Amazon sent us a cheeky invite this week, promising an "update" on the company's "video business." Much of the world is expecting some sort of a streaming hardware device, ala the Chromecast, but that may not be all. Word on the proverbial street is that Amazon is ready to launch a free version of its streaming services, something that's ad-driven rather than baked into the cost of the (recently inflated) Prime service. This would be a bit of a rarity in the world of premium video streaming, but when it comes to streaming music this sort of model is very common. In fact, most companies that launch music-streaming services expecting to make their money through subscriptions instead wind up making what they can through ads. If Amazon can make this work, it will be yet another bad sign for the cable industry and traditional broadcasting. We have enough of those as it is.

Sprint gets more serious about the boondocks


With AT&T, Verizon, and T-Mobile engaged in price wars and vicious battles to deliver more and faster coverage in metropolitan areas, Sprint has decided better fortunes are to be found in the hills. Rather than spending to build out its network to bathe these areas in connectivity, the company is partnering with both the Competitive Carrier Association's Data Roaming Hub and NetAmerica Alliance, groups that offer LTE connectivity in less-developed areas of the US. Since back before the days of the Nextel merger, Sprint has been known as a carrier with better awareness of rural users than the rest. This move shows that's still in effect, though the net result remains to be seen.

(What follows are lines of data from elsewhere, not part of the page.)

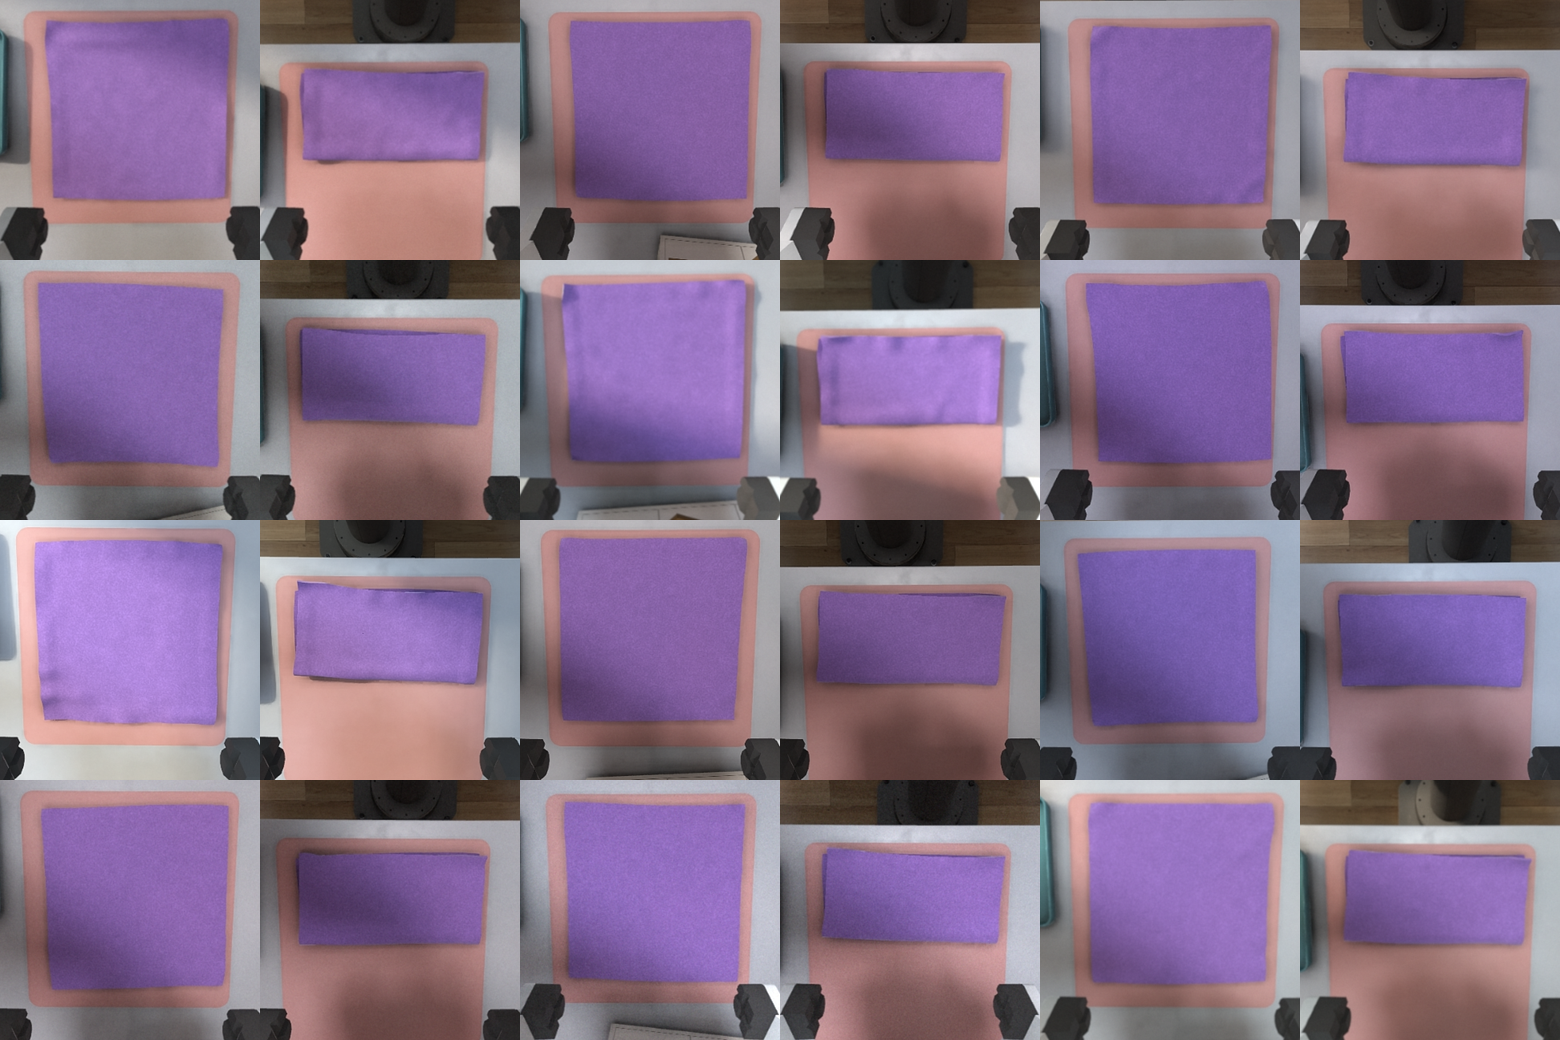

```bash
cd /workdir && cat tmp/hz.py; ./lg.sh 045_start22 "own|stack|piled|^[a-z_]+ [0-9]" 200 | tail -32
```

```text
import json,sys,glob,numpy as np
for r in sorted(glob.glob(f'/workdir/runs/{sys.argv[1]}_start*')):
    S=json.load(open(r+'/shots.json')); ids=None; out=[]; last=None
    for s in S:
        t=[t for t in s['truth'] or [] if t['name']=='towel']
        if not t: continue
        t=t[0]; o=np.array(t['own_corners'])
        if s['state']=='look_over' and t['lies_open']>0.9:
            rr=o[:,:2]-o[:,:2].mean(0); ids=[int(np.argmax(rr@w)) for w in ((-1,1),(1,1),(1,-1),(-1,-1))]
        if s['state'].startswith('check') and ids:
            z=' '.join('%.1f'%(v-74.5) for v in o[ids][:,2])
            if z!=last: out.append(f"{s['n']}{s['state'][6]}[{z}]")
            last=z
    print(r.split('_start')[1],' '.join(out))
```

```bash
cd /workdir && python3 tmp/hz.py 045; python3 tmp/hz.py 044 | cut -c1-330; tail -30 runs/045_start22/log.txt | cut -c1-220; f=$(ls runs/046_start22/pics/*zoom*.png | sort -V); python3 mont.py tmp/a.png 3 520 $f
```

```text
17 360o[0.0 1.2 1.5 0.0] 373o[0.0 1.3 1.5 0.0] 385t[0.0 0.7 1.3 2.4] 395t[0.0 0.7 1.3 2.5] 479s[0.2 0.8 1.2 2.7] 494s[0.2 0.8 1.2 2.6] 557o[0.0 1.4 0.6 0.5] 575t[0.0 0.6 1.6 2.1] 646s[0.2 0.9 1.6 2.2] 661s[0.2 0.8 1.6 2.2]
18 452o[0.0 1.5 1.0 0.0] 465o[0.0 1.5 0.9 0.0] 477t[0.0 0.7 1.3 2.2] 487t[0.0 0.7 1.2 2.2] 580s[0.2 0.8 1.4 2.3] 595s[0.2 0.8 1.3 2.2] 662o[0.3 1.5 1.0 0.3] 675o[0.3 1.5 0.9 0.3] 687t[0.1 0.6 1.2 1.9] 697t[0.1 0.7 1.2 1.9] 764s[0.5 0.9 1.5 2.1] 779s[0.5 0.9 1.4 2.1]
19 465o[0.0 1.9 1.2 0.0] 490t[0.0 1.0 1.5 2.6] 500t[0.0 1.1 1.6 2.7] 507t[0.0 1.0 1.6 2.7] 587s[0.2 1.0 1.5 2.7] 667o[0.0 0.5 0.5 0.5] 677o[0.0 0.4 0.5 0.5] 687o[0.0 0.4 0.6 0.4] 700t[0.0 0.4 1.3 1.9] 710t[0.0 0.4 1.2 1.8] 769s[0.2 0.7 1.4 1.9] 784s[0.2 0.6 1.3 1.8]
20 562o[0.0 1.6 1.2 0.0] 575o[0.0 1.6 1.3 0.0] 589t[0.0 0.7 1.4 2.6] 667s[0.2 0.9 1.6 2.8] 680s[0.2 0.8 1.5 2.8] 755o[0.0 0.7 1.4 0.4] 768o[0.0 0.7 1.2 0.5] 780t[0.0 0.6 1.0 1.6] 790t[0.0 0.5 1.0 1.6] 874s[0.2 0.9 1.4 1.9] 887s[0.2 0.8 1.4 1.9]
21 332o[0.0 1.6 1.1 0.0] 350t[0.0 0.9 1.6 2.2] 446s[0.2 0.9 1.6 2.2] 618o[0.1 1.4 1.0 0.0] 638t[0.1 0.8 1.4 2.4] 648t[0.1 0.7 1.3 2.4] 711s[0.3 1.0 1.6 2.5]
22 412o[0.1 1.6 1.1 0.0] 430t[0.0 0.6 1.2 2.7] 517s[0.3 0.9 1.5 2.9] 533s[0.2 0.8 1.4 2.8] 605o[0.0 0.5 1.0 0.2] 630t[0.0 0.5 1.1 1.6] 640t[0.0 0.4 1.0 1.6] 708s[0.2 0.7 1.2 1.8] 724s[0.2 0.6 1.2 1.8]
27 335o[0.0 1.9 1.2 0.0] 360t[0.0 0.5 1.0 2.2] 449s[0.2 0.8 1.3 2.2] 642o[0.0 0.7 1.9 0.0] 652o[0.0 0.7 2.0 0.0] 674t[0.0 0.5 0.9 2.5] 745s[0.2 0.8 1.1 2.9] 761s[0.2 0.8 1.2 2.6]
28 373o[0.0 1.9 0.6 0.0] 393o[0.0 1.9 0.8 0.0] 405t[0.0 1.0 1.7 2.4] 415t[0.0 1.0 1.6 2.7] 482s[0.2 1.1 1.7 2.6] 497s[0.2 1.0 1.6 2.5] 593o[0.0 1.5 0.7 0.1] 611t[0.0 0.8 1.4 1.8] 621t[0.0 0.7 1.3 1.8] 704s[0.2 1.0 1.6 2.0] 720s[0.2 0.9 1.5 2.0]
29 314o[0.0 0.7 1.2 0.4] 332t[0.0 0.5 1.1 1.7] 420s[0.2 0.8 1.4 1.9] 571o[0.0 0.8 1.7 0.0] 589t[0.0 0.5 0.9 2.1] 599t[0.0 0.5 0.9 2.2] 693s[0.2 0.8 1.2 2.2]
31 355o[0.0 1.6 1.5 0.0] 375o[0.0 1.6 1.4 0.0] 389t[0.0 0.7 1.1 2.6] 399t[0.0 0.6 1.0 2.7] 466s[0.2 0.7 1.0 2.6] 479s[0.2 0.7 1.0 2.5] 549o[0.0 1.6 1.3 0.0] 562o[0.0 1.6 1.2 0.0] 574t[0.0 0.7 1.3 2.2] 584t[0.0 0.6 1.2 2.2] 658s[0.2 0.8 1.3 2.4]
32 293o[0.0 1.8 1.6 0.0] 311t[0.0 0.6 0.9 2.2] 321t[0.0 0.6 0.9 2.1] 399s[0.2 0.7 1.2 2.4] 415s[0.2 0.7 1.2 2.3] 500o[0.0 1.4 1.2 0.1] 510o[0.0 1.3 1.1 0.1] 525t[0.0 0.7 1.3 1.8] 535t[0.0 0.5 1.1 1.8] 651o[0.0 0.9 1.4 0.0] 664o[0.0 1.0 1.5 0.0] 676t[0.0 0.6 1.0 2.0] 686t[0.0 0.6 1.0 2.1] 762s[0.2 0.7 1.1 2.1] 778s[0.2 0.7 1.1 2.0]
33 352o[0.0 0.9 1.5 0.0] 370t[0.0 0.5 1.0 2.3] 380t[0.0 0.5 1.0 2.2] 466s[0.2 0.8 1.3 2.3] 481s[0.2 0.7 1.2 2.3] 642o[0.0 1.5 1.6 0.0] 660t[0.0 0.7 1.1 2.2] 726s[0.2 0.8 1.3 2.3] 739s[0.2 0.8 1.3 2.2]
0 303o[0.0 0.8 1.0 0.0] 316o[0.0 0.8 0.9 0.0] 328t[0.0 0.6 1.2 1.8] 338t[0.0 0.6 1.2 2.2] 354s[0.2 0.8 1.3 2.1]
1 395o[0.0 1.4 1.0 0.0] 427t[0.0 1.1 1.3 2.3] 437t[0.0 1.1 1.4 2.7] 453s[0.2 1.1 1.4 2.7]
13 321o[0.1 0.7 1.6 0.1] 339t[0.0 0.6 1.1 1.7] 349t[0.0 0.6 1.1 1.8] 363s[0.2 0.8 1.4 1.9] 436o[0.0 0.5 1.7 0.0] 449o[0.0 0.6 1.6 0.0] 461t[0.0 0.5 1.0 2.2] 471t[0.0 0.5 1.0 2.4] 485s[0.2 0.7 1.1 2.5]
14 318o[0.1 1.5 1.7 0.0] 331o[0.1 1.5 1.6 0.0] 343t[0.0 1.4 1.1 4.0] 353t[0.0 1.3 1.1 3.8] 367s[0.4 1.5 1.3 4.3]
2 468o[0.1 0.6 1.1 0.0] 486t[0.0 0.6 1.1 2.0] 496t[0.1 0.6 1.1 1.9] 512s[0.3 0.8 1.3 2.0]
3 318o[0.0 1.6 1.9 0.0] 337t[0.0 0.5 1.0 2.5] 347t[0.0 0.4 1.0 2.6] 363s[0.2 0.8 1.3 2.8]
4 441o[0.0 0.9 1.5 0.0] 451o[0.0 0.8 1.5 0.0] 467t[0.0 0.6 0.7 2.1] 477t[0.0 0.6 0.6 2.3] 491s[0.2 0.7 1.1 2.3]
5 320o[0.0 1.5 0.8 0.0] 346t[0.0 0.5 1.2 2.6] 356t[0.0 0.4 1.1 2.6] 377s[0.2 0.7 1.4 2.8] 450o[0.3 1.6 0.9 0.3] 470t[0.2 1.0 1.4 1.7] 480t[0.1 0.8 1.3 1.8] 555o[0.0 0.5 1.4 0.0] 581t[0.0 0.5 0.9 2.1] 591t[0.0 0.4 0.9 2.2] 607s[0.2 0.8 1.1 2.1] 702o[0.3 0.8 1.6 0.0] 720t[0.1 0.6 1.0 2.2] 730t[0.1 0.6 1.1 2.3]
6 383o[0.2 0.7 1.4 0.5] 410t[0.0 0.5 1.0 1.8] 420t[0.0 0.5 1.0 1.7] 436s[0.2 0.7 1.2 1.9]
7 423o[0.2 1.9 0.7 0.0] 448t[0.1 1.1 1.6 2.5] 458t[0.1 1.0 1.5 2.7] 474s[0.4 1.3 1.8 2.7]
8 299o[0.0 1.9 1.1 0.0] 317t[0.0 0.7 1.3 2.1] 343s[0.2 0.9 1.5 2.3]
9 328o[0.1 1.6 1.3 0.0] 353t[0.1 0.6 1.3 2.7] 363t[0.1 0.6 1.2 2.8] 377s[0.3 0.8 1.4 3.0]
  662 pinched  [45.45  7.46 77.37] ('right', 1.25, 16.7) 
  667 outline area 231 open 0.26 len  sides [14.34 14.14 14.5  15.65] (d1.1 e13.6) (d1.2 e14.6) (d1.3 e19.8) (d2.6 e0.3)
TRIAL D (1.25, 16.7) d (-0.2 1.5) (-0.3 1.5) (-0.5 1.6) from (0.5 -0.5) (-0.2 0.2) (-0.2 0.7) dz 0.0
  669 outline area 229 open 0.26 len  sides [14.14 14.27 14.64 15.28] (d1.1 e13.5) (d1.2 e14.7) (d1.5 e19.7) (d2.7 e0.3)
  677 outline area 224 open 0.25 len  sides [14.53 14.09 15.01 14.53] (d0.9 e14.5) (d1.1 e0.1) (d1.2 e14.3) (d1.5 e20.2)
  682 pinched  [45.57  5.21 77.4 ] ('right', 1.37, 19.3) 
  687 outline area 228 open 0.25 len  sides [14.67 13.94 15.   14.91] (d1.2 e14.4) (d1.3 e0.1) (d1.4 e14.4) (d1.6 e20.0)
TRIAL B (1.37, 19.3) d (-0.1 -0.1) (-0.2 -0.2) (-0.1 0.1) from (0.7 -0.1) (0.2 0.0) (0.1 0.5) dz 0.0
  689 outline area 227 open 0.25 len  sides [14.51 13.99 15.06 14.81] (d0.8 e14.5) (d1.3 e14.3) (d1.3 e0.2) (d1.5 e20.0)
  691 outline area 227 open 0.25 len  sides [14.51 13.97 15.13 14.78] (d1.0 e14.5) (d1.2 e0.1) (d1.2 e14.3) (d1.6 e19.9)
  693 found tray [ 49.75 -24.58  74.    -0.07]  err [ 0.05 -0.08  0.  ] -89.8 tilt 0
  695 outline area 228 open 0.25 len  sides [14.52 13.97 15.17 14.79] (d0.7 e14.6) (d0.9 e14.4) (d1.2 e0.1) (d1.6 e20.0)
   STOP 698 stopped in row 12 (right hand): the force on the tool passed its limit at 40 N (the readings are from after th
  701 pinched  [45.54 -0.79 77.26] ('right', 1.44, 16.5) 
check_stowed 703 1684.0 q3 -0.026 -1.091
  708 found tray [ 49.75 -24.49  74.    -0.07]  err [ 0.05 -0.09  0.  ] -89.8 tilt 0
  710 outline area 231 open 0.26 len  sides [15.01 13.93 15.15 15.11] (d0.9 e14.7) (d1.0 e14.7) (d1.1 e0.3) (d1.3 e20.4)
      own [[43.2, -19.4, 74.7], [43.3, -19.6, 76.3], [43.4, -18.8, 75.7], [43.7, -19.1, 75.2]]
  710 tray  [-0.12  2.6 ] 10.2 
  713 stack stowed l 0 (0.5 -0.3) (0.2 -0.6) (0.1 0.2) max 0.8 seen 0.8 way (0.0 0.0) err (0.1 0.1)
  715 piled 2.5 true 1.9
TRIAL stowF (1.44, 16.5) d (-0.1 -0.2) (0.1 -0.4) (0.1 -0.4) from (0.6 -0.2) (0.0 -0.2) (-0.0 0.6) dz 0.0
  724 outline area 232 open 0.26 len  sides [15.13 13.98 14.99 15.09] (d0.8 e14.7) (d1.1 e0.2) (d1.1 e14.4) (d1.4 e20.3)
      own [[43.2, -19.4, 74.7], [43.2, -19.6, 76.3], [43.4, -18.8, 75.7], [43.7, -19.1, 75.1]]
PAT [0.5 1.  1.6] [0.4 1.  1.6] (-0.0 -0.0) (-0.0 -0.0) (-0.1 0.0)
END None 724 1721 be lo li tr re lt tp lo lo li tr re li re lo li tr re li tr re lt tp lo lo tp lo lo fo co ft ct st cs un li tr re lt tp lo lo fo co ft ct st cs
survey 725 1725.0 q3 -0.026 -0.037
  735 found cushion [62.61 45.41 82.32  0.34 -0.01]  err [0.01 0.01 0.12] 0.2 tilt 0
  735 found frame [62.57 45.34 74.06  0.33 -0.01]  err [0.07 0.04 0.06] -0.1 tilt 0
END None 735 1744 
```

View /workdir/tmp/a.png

Woman gets 3D-printed skill; you get to watch

An unnamed Dutch woman has undergone an incredibly rare and equally impressive procedure that has seen her doctors replace much of her skull. Why are we reporting on it? Because that skull came off of a 3D printer. A rare (and also unnamed) condition caused the woman's skull to thicken to three times its normal size, pressing on her brain and causing vision issues. So, in an amazing 23 hour procedure, her doctors replaced her skull with the surrogate you see above. The procedure actually took place some three months ago, and the patient has apparently made a full recovery and is back to work. Amazing.